Schwern
Schwern

Reputation: 164679

Decorator pattern for model functionality in Rails 5

I'm developing a Rails 5 application following the "fat model / thin controller" pattern. As I'm adding things like logging and validation I'm finding my models are getting a bit too fat. For example, here's a sketch of what the method for subscribing to a list looks like...

class SubscriberList < ApplicationRecord
  # relationships and validations

  def subscribe!(args)
    log that a subscription is attempted

    begin
      do the subscription
    rescue errors
      log the failure and reason
      rethrow
    end

    log successful subscription
    log other details about the subscription

    SubscriptionValidationJob.perform_later( new_subscriber )

    return new_subscriber
  end
end

Its increasingly getting in the way that logging and validation are welded to the act of subscribing. I understand I should solve this by moving logging and validation into decorators probably using draper.

I don't have much experience with decorators. My main concern is bugs due to code using an undecorated model when it should be using the decorated model. Or vice versa. The interfaces are the same, the changes are side-effects, so it would be hard to detect.

I'd be tempted to use decorates_association and decorates_finders liberally to avoid this, but Draper documentation says to avoid this...

Decorators are supposed to behave very much like the models they decorate, and for that reason it is very tempting to just decorate your objects at the start of your controller action and then use the decorators throughout. Don't.

However, Draper (and most Rails + Decorator articles I could find) seem to be focused on view functionality...

Because decorators are designed to be consumed by the view, you should only be accessing them there. Manipulate your models to get things ready, then decorate at the last minute, right before you render the view. This avoids many of the common pitfalls that arise from attempting to modify decorators (in particular, collection decorators) after creating them.

Unlike view functionality, where you have a controller to ensure the models its passing to the view are decorated, my decorators are for model functionality. The decorator is mostly for code organization and ease of testing, just about everything should be using the decorated model.

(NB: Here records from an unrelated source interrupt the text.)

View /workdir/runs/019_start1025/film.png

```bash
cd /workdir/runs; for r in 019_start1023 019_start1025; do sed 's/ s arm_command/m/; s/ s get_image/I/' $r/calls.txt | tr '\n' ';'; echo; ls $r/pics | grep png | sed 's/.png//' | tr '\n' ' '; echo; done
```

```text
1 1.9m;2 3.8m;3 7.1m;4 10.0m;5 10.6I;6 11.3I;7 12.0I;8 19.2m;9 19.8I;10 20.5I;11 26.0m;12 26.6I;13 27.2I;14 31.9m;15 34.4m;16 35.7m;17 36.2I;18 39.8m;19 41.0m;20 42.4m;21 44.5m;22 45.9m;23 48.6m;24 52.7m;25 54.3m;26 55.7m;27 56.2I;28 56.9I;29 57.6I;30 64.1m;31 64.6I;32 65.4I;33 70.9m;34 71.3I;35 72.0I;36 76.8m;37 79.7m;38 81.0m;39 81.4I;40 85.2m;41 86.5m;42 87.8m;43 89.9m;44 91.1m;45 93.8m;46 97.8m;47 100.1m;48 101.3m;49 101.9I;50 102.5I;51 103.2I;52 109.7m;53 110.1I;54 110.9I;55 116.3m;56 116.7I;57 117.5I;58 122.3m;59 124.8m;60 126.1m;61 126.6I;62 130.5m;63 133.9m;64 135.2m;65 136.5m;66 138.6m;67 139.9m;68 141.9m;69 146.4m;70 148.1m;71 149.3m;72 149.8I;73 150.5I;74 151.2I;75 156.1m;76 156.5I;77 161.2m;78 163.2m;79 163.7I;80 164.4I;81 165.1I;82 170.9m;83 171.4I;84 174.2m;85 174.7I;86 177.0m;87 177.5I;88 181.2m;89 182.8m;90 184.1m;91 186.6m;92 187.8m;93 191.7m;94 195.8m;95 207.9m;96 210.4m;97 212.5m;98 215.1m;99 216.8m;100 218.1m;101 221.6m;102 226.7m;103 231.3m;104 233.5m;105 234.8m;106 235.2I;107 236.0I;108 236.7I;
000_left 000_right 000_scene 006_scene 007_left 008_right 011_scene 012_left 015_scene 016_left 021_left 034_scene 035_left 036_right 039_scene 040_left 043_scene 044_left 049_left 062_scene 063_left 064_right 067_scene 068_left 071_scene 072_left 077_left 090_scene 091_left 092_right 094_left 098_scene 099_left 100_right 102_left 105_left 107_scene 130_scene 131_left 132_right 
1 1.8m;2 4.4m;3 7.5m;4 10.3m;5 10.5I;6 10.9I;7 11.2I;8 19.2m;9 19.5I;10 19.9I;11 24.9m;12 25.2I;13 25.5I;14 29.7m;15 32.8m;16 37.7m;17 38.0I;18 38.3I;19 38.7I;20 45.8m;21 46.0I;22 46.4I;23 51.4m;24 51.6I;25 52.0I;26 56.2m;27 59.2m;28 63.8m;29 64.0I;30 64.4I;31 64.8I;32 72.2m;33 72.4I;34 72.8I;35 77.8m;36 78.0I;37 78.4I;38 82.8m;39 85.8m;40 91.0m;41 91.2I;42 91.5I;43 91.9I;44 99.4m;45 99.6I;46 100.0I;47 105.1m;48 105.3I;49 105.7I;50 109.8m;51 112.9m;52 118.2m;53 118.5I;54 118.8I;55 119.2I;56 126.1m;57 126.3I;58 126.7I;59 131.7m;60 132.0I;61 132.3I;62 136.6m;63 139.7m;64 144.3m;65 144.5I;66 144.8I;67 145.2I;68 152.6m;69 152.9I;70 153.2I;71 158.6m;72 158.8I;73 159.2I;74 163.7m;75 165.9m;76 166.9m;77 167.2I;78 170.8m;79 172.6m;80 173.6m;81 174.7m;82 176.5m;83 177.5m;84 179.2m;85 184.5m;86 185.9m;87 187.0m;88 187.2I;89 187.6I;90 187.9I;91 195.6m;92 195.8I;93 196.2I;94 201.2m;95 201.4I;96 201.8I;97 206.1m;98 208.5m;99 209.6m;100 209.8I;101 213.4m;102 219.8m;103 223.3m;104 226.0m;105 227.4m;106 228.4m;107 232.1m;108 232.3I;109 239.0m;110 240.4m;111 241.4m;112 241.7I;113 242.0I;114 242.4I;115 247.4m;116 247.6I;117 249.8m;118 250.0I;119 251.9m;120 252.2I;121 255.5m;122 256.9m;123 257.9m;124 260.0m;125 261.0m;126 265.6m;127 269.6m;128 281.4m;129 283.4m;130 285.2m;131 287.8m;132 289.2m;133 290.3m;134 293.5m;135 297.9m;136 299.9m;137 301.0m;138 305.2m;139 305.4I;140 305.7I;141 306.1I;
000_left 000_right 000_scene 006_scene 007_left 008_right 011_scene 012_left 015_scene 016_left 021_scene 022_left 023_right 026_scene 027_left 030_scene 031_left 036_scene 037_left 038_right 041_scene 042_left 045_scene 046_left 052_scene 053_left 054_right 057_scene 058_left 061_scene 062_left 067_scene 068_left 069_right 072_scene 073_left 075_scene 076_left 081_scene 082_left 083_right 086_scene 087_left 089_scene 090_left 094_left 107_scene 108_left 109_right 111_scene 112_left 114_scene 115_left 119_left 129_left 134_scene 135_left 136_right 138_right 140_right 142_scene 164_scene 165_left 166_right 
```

What are the best practices for using decorators to add to model functionality? Always use the decorated models? Something more radical like moving subscription and unsubscription into another class?

Upvotes: 2

Views: 2666

Answers (1)

max
max

Reputation: 101811

I don't think this is a good fit for decorators. In rails decorators mainly wrap model objects with presentation logic used in the view. They work as an extension of a single object which let you separate the different tasks of an object logically.

For example:

class User
  def born_on
    Date.new(1989, 9, 10)
  end
end

class UserDecorator < SimpleDelegator
  def birth_year
    born_on.year
  end
end

Decorators are not a good fit when it comes to proceedure like operations where several objects interact.

Rather what you should be looking at is the service objects pattern, in which you create single purpose objects that perform a single task:

class SubscriptionService

  attr_accessor :user, :list

  def initialize(user, list)
    @user = user
    @list = list
  end

  def self.perform(user, list)
    self.new(user, list).perform
  end

  def perform
     @subscription = Subscription.new(user: @user, list: @list)
     log_subscription_attempted
     if @subscription.create
       send_welcome_email
       # ...
     else
       log_failure_reason
       # ...
     end

     @subscription
  end

  private

    def send_welcome_email
      # ...
    end

    def log_subscription_attempted
      # ...
    end

    def log_failure_reason
      # ...
    end
end

But you should also consider if you are composing your models correctly. In this example you would want to have three models interconnect as so:

class User
  has_many :subscriptions
  has_many :subscription_lists, through: :subscriptions
end

class Subscription
  belongs_to :user
  belongs_to :subscription_list
  validates_uniqueness_of :user_id, scope: :subscription_list_id
end

# or topic
class SubscriptionList 
  has_many :subscriptions
  has_many :users, through: :subscriptions
end

Each model should handle one separate entity/resource in the application. So the SubscriptionList model for example should not be directly involved in subscribing a single user. If your models are getting two fat it might be a sign that you are shoehorning too much into a too small set of business logic objects or that the database design is poorly set up.